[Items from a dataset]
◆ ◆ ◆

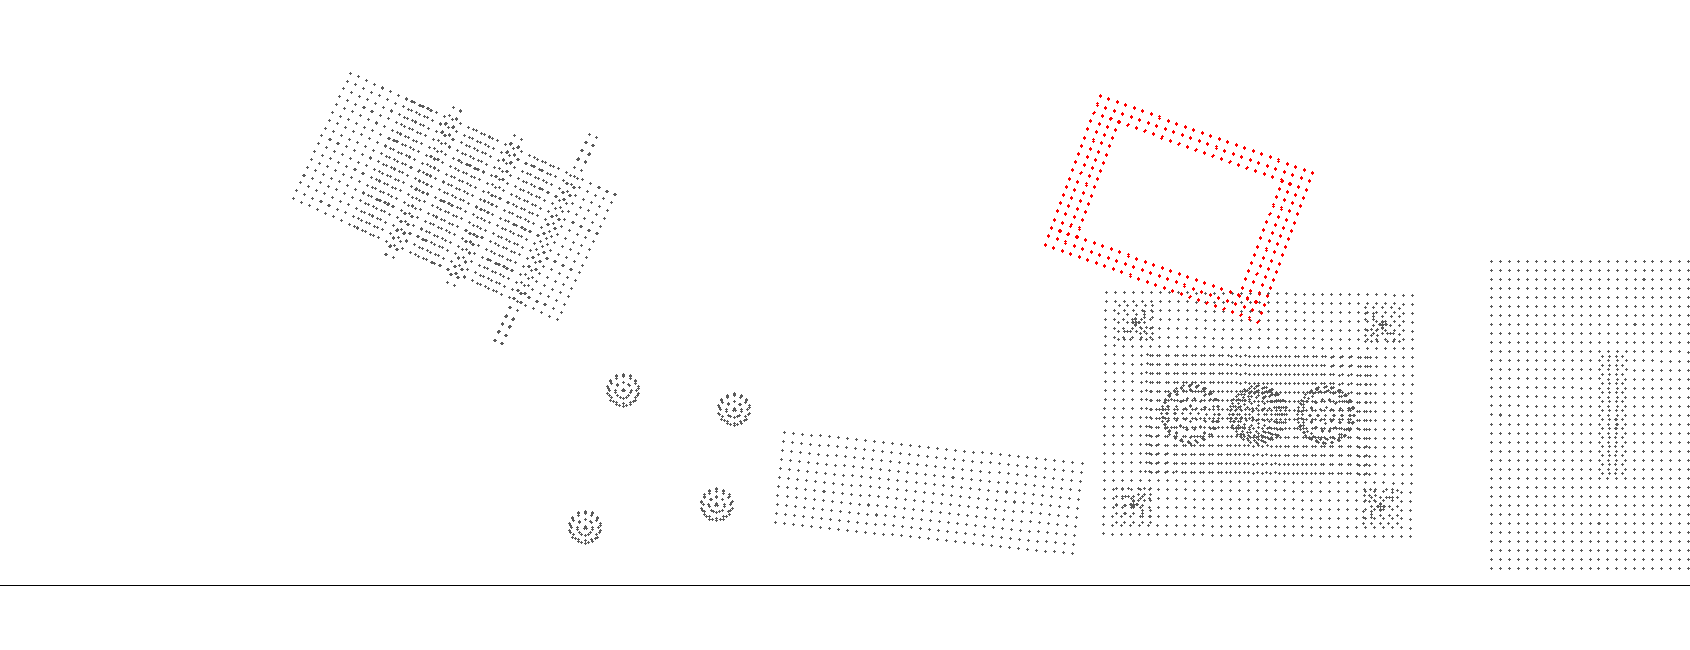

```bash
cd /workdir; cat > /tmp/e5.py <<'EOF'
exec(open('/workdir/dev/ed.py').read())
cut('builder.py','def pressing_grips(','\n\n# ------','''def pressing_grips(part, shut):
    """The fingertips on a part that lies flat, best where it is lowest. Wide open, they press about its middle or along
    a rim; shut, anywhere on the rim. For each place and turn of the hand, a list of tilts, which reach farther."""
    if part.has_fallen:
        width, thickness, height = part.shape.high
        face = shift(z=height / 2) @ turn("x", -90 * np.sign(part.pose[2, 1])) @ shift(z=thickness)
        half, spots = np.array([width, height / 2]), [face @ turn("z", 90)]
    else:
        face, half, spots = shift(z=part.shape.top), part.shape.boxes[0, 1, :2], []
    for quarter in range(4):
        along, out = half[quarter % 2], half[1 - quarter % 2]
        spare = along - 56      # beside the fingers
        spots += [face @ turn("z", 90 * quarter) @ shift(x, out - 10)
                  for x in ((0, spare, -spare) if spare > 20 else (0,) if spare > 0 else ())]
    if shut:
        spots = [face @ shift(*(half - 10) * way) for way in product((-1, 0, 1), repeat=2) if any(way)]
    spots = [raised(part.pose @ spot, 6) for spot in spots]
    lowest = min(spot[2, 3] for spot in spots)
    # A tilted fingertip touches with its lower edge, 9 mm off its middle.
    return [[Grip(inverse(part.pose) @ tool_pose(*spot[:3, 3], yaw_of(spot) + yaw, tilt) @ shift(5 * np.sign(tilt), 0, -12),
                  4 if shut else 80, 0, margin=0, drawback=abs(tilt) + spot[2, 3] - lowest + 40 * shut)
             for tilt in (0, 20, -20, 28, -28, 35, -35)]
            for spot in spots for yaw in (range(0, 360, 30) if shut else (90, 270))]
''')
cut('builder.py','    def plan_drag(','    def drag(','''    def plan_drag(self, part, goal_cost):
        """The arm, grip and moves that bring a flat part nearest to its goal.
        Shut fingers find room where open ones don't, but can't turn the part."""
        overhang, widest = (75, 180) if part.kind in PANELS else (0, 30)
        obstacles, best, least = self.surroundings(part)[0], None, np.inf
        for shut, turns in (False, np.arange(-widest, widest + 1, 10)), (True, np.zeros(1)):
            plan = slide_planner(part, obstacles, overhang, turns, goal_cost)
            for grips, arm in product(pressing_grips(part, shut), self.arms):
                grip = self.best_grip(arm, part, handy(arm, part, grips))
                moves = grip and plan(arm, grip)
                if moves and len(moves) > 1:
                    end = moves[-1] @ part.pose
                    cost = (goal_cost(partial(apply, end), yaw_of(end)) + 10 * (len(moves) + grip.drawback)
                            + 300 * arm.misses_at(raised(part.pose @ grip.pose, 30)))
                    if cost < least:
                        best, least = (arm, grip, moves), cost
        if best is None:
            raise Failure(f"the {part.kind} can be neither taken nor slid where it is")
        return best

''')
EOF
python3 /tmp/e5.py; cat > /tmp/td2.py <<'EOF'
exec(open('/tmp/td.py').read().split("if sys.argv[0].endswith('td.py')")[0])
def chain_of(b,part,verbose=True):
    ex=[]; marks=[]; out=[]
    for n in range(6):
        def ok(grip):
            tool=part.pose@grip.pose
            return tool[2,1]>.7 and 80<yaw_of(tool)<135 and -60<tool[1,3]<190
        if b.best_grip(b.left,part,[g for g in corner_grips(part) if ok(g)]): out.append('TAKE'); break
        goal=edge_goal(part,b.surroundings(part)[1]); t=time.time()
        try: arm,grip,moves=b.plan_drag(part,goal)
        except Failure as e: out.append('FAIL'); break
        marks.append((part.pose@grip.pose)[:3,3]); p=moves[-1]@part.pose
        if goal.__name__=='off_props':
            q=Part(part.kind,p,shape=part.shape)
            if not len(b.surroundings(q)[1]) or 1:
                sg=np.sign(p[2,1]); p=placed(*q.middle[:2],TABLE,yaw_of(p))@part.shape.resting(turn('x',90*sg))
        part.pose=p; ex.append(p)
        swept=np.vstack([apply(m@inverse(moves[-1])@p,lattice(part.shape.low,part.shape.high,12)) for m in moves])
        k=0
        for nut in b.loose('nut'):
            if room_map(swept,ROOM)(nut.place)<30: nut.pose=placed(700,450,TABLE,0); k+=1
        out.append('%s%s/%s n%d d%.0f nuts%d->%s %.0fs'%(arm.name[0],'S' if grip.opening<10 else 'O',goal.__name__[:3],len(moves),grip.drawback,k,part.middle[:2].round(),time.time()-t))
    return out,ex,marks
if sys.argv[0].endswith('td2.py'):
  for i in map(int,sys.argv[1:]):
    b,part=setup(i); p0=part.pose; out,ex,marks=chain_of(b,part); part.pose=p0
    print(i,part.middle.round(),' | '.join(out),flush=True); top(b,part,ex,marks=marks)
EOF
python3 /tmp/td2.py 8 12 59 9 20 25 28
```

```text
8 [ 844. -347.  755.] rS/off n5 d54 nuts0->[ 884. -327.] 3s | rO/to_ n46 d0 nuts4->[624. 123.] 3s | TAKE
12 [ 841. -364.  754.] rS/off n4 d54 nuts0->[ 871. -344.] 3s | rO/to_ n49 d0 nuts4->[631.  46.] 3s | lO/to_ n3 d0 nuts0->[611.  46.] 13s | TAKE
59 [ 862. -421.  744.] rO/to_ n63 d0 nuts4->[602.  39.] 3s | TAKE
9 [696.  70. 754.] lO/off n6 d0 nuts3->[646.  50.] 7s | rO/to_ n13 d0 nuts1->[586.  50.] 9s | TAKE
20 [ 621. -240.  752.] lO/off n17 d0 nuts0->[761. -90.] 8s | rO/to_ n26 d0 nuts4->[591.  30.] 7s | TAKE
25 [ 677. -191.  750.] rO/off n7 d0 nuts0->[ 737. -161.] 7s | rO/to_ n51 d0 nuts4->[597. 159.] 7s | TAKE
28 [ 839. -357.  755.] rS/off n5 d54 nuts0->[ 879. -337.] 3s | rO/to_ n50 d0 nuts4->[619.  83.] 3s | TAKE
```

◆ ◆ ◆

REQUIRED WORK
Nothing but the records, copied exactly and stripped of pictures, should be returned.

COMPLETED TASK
```bash
cd /workdir; cat > /tmp/e5.py <<'EOF'
exec(open('/workdir/dev/ed.py').read())
cut('builder.py','def pressing_grips(','\n\n# ------','''def pressing_grips(part, shut):
    """The fingertips on a part that lies flat, best where it is lowest. Wide open, they press about its middle or along
    a rim; shut, anywhere on the rim. For each place and turn of the hand, a list of tilts, which reach farther."""
    if part.has_fallen:
        width, thickness, height = part.shape.high
        face = shift(z=height / 2) @ turn("x", -90 * np.sign(part.pose[2, 1])) @ shift(z=thickness)
        half, spots = np.array([width, height / 2]), [face @ turn("z", 90)]
    else:
        face, half, spots = shift(z=part.shape.top), part.shape.boxes[0, 1, :2], []
    for quarter in range(4):
        along, out = half[quarter % 2], half[1 - quarter % 2]
        spare = along - 56      # beside the fingers
        spots += [face @ turn("z", 90 * quarter) @ shift(x, out - 10)
                  for x in ((0, spare, -spare) if spare > 20 else (0,) if spare > 0 else ())]
    if shut:
        spots = [face @ shift(*(half - 10) * way) for way in product((-1, 0, 1), repeat=2) if any(way)]
    spots = [raised(part.pose @ spot, 6) for spot in spots]
    lowest = min(spot[2, 3] for spot in spots)
    # A tilted fingertip touches with its lower edge, 9 mm off its middle.
    return [[Grip(inverse(part.pose) @ tool_pose(*spot[:3, 3], yaw_of(spot) + yaw, tilt) @ shift(5 * np.sign(tilt), 0, -12),
                  4 if shut else 80, 0, margin=0, drawback=abs(tilt) + spot[2, 3] - lowest + 40 * shut)
             for tilt in (0, 20, -20, 28, -28, 35, -35)]
            for spot in spots for yaw in (range(0, 360, 30) if shut else (90, 270))]
''')
cut('builder.py','    def plan_drag(','    def drag(','''    def plan_drag(self, part, goal_cost):
        """The arm, grip and moves that bring a flat part nearest to its goal.
        Shut fingers find room where open ones don't, but can't turn the part."""
        overhang, widest = (75, 180) if part.kind in PANELS else (0, 30)
        obstacles, best, least = self.surroundings(part)[0], None, np.inf
        for shut, turns in (False, np.arange(-widest, widest + 1, 10)), (True, np.zeros(1)):
            plan = slide_planner(part, obstacles, overhang, turns, goal_cost)
            for grips, arm in product(pressing_grips(part, shut), self.arms):
                grip = self.best_grip(arm, part, handy(arm, part, grips))
                moves = grip and plan(arm, grip)
                if moves and len(moves) > 1:
                    end = moves[-1] @ part.pose
                    cost = (goal_cost(partial(apply, end), yaw_of(end)) + 10 * (len(moves) + grip.drawback)
                            + 300 * arm.misses_at(raised(part.pose @ grip.pose, 30)))
                    if cost < least:
                        best, least = (arm, grip, moves), cost
        if best is None:
            raise Failure(f"the {part.kind} can be neither taken nor slid where it is")
        return best

''')
EOF
python3 /tmp/e5.py; cat > /tmp/td2.py <<'EOF'
exec(open('/tmp/td.py').read().split("if sys.argv[0].endswith('td.py')")[0])
def chain_of(b,part,verbose=True):
    ex=[]; marks=[]; out=[]
    for n in range(6):
        def ok(grip):
            tool=part.pose@grip.pose
            return tool[2,1]>.7 and 80<yaw_of(tool)<135 and -60<tool[1,3]<190
        if b.best_grip(b.left,part,[g for g in corner_grips(part) if ok(g)]): out.append('TAKE'); break
        goal=edge_goal(part,b.surroundings(part)[1]); t=time.time()
        try: arm,grip,moves=b.plan_drag(part,goal)
        except Failure as e: out.append('FAIL'); break
        marks.append((part.pose@grip.pose)[:3,3]); p=moves[-1]@part.pose
        if goal.__name__=='off_props':
            q=Part(part.kind,p,shape=part.shape)
            if not len(b.surroundings(q)[1]) or 1:
                sg=np.sign(p[2,1]); p=placed(*q.middle[:2],TABLE,yaw_of(p))@part.shape.resting(turn('x',90*sg))
        part.pose=p; ex.append(p)
        swept=np.vstack([apply(m@inverse(moves[-1])@p,lattice(part.shape.low,part.shape.high,12)) for m in moves])
        k=0
        for nut in b.loose('nut'):
            if room_map(swept,ROOM)(nut.place)<30: nut.pose=placed(700,450,TABLE,0); k+=1
        out.append('%s%s/%s n%d d%.0f nuts%d->%s %.0fs'%(arm.name[0],'S' if grip.opening<10 else 'O',goal.__name__[:3],len(moves),grip.drawback,k,part.middle[:2].round(),time.time()-t))
    return out,ex,marks
if sys.argv[0].endswith('td2.py'):
  for i in map(int,sys.argv[1:]):
    b,part=setup(i); p0=part.pose; out,ex,marks=chain_of(b,part); part.pose=p0
    print(i,part.middle.round(),' | '.join(out),flush=True); top(b,part,ex,marks=marks)
EOF
python3 /tmp/td2.py 8 12 59 9 20 25 28
```

```text
8 [ 844. -347.  755.] rS/off n5 d54 nuts0->[ 884. -327.] 3s | rO/to_ n46 d0 nuts4->[624. 123.] 3s | TAKE
12 [ 841. -364.  754.] rS/off n4 d54 nuts0->[ 871. -344.] 3s | rO/to_ n49 d0 nuts4->[631.  46.] 3s | lO/to_ n3 d0 nuts0->[611.  46.] 13s | TAKE
59 [ 862. -421.  744.] rO/to_ n63 d0 nuts4->[602.  39.] 3s | TAKE
9 [696.  70. 754.] lO/off n6 d0 nuts3->[646.  50.] 7s | rO/to_ n13 d0 nuts1->[586.  50.] 9s | TAKE
20 [ 621. -240.  752.] lO/off n17 d0 nuts0->[761. -90.] 8s | rO/to_ n26 d0 nuts4->[591.  30.] 7s | TAKE
25 [ 677. -191.  750.] rO/off n7 d0 nuts0->[ 737. -161.] 7s | rO/to_ n51 d0 nuts4->[597. 159.] 7s | TAKE
28 [ 839. -357.  755.] rS/off n5 d54 nuts0->[ 879. -337.] 3s | rO/to_ n50 d0 nuts4->[619.  83.] 3s | TAKE
```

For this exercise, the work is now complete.